L'Université d'été 2011 de Fès fait de la formation la première pierre de l'excellence éducative en misant sur 11 ateliers portant sur des thématiques aussi riches que variées.
 En comptant plus de 260 participants représentant essentiellement le corps enseignant, l'Université d'été de Fès a réussi lors de sa 16e édition à réaliser un record d'affluence. Organisée par l'Institut français de Fès du 5 au 8 septembre, en partenariat avec l'AREF Fès Boulemane, le Master didactique du français et interculturalité, le laboratoire de recherche en littérature, Communication et Didactique (LCD) de la Faculté des Lettres Dhar El Mehraz-Fès, cette rencontre s'inscrit dans le cadre de la coopération franco-marocaine dans le secteur éducatif. « Fidèle à son ouverture sur son environnement culturel, économique et social et son souci perpétuel d'initier le débat et la recherche autour de sujets d'actualité, la faculté des lettres et des sciences humaines de Dhar El Mehraz s'est associée à l'Institut français de Fès dans l'organisation de cette université d'été, dans le but de pérenniser la coopération entre les équipes pédagogiques de nos laboratoires de recherches et ce premier opérateur culturel de la ville de Fès.
Cette collaboration fructueuse qui dure depuis des décennies déjà, nous a permis via cette initiative de capitaliser et de mutualiser des pratiques et des expériences riches et diversifiées notamment dans le domaine de l'éducation » précise Abdelilah Belmlih, doyen de la faculté des lettres et des sciences humaines Dhar El Mehraz-Fès,», ajoutant que cette université d'été est le gage de la volonté conjointe de la faculté des lettres et des sciences humaines de Dhar El Mehraz et de l'institut français de Fès, de poursuivre le chemin de coopération et de collaboration Placée sous le thème « Enseignement public, enseignement privé », l'Université d'été de Fès représente ainsi, une opportunité pour des enseignants représentant les secteurs privé et public ainsi que les différents cycles éducatifs, d'échanger des expériences diverses dans le secteur scolaire et d'acquérir les différentes techniques qui leurs permettraient d'améliorer les conditions d'apprentissage des élèves et leurs donneraient la possibilité d'exercer leur métier dans une ambiance exemplaire. « L'Université d'été de Fès représente une occasion rare d'entretenir un dialogue serein et franc sur les conditions d'exercice de la profession d'enseignement. Elle nous permet de rencontrer des acteurs de l'enseignement pour partager de nouvelles pratiques pédagogiques dans une démarche de formation et de consolidation des acquis », indique, M. Belmlih.

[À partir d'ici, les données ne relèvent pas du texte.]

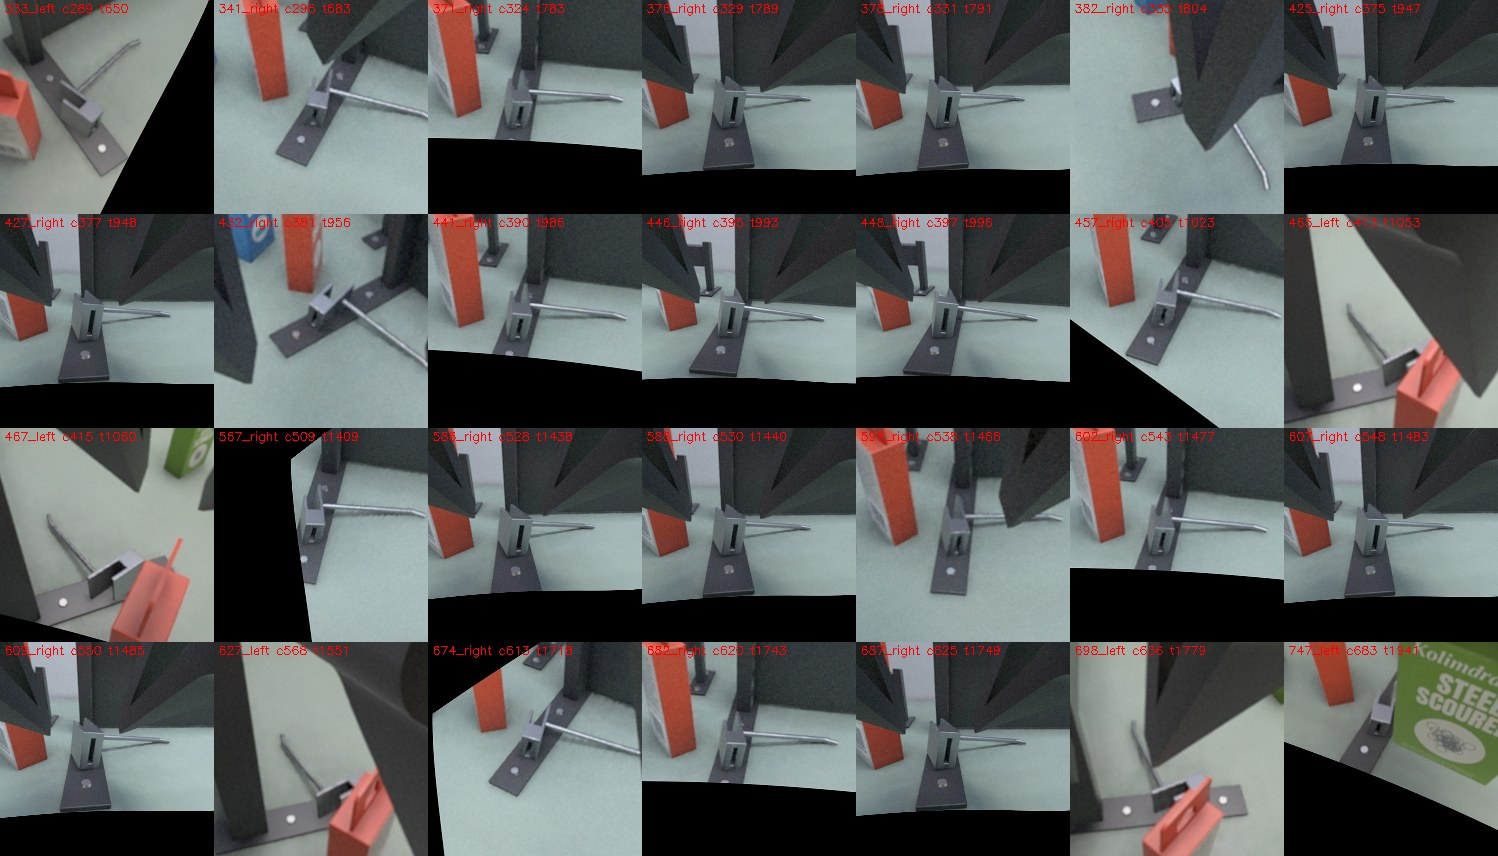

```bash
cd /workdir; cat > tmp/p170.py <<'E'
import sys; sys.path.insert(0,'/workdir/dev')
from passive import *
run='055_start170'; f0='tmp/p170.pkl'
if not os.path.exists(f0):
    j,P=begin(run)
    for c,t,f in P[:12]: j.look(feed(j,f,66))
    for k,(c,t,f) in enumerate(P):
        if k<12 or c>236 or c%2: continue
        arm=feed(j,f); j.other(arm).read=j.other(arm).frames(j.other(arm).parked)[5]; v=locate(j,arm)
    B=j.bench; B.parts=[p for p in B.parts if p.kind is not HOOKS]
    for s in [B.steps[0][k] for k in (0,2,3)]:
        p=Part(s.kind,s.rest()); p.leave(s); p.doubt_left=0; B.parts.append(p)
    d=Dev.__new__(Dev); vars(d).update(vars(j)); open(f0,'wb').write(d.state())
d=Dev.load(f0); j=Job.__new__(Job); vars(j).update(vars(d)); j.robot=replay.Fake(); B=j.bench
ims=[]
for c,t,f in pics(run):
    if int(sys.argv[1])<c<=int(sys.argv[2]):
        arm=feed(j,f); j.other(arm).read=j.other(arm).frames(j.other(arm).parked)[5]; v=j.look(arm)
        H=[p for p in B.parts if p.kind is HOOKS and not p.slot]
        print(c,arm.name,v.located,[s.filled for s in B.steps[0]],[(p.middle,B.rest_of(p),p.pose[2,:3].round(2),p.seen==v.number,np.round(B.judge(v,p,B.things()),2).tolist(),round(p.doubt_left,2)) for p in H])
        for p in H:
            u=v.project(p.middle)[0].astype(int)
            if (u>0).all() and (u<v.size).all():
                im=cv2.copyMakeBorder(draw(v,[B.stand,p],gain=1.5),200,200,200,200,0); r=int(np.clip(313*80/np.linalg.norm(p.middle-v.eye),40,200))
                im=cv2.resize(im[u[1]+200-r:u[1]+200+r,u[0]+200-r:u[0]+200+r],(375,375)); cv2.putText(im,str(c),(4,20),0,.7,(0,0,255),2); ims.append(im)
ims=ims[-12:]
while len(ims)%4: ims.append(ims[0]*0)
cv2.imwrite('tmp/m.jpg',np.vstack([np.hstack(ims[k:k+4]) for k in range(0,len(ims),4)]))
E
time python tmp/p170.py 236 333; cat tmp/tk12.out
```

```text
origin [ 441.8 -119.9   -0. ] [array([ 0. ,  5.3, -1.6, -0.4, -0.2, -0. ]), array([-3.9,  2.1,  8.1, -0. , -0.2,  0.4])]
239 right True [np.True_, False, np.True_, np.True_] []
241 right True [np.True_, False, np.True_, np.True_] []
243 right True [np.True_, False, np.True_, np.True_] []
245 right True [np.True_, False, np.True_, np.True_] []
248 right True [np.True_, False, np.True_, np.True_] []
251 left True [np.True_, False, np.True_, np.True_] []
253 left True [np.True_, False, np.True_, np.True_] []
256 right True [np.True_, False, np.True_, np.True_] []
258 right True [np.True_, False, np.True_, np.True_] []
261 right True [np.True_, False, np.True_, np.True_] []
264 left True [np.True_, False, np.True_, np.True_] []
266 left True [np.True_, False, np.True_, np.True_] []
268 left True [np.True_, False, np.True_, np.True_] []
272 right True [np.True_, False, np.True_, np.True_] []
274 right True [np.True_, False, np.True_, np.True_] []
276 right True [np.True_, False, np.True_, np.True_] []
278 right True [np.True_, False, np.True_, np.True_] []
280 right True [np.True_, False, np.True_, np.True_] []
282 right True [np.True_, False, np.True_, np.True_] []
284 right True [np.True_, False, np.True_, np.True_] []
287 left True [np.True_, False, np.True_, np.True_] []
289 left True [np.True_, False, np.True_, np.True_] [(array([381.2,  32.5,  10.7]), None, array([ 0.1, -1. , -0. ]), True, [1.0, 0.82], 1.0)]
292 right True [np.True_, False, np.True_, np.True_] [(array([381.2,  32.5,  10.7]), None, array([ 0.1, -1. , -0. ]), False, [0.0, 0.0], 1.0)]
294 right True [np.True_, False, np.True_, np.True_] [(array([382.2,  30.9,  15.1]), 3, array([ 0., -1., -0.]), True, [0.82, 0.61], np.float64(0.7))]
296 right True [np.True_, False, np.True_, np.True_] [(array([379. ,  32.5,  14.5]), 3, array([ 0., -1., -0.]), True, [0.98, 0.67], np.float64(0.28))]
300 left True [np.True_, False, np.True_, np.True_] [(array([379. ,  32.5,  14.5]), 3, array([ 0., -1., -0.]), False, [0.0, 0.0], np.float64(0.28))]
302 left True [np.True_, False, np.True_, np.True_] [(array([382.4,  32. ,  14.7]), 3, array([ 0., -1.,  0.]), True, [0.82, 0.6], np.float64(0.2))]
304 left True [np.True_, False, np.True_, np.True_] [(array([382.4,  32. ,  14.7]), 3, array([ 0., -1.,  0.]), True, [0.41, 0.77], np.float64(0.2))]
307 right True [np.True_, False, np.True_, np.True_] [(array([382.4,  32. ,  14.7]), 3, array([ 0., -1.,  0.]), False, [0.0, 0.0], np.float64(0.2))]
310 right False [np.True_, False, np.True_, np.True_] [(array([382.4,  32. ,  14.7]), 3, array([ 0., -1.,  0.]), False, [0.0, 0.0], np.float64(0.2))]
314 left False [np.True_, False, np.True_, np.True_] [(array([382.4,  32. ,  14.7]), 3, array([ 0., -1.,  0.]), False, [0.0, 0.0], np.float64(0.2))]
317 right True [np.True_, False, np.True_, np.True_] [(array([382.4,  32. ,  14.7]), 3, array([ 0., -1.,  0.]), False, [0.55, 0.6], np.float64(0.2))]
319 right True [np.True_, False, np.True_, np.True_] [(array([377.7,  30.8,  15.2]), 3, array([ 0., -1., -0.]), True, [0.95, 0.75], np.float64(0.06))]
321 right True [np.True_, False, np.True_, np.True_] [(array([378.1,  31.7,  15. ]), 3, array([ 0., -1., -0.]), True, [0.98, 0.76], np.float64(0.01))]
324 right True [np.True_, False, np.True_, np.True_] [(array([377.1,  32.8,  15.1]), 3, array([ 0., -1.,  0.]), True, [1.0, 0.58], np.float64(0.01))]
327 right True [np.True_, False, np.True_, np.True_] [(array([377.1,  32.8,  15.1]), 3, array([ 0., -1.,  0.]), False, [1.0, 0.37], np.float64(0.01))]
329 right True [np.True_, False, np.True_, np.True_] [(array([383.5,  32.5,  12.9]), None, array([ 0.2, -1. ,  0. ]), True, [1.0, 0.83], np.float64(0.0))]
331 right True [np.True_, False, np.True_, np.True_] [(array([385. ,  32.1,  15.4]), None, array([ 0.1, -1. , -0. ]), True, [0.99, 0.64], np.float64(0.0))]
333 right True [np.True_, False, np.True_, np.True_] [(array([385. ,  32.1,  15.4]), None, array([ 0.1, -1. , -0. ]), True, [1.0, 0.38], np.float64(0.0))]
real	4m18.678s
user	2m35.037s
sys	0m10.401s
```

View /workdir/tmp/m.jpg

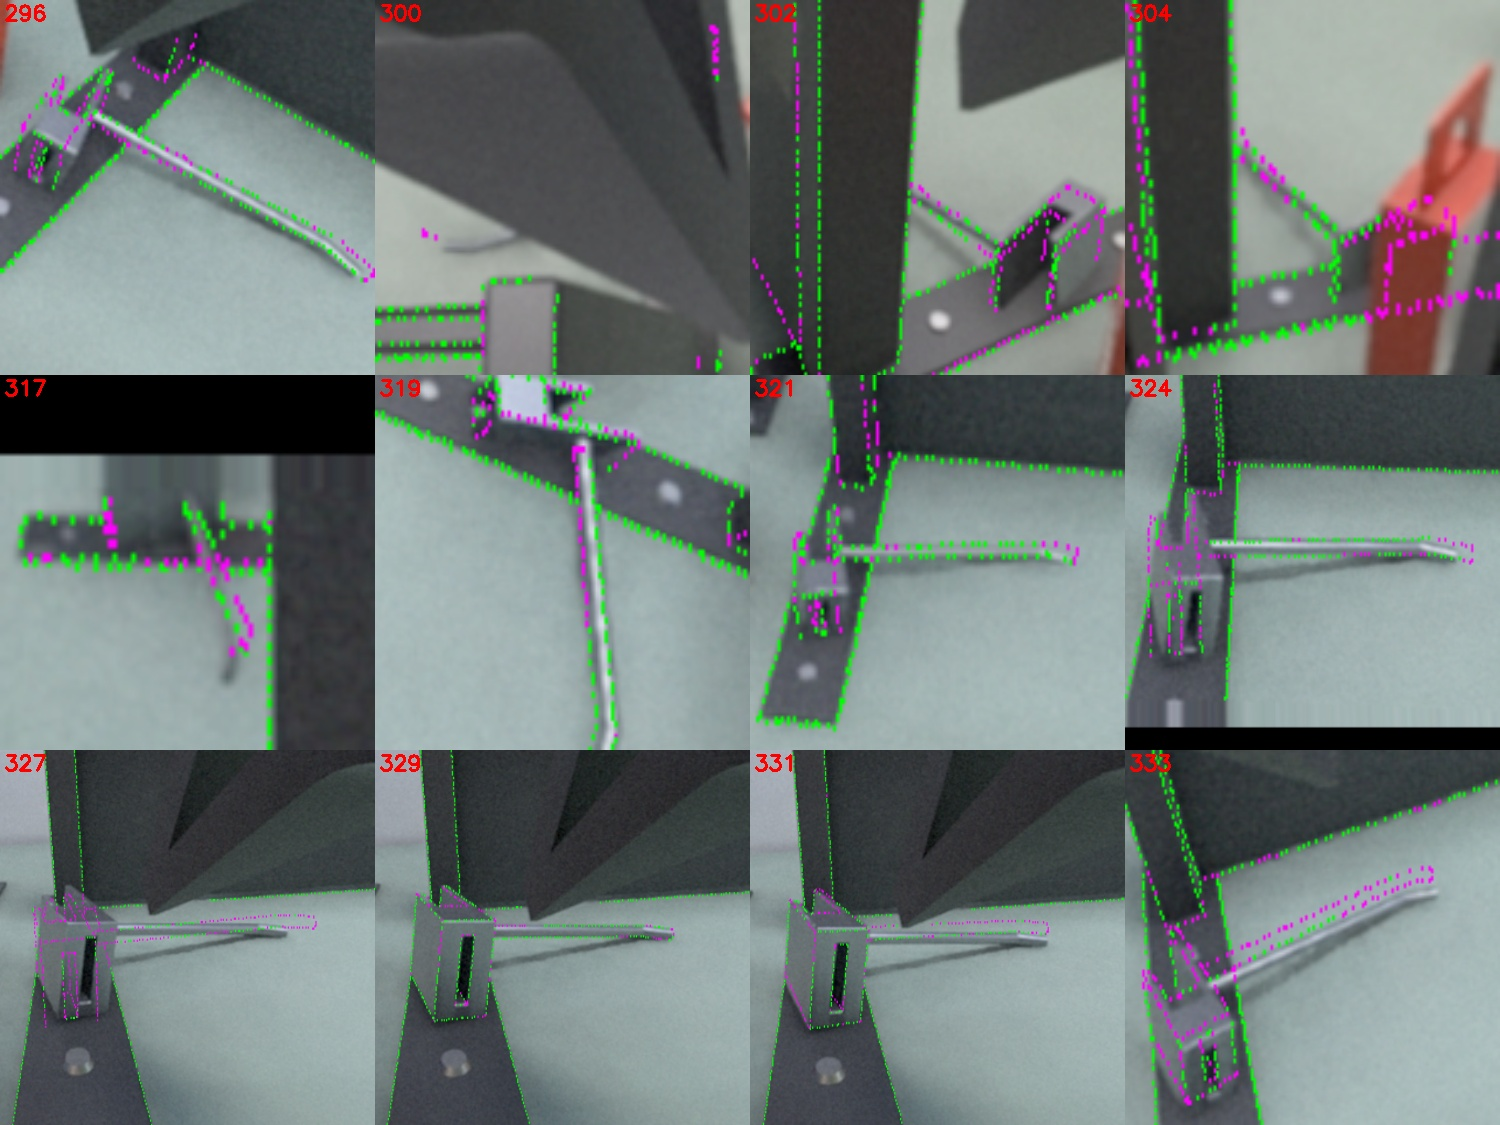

De son côté, Wahiba OUAZZANI de l'Institut français de Fès indique que l'université d'Eté est à sa sixième édition et que le bilan est très positif. « C'est la deuxième fois que nous l'organisons à l'université grâce à une convention de partenariat signée entre l'Institut français et l'Université…le service culturel de l'Ambassade de France cible l'enseignement de français. Au début, nous avons consacré des éditions d'université d'été pour une thématique précise comme le préscolaire, le primaire ou le supérieur mais depuis deux années, nous essayons de regrouper le public et le privé dans le cadre de l'université d'Eté autour de plusieurs thématiques qui intéressent l'enseignement de manière générale », précise-t-elle. Avec au menu 11 ateliers portant sur des problématiques telles que les didactiques de langues ou les approches pédagogiques, et animés par plusieurs professeurs chercheurs marocains et français, les participants ont eu l'embarras du choix. Le premier atelier porte sur l'école préscolaire qui offre aux enfants une première expérience scolaire positive, le deuxième atelier porte sur le graphisme au préscolaire, alors que le 3e constitue une initiation pour la pratique du Slam et sa pédagogie.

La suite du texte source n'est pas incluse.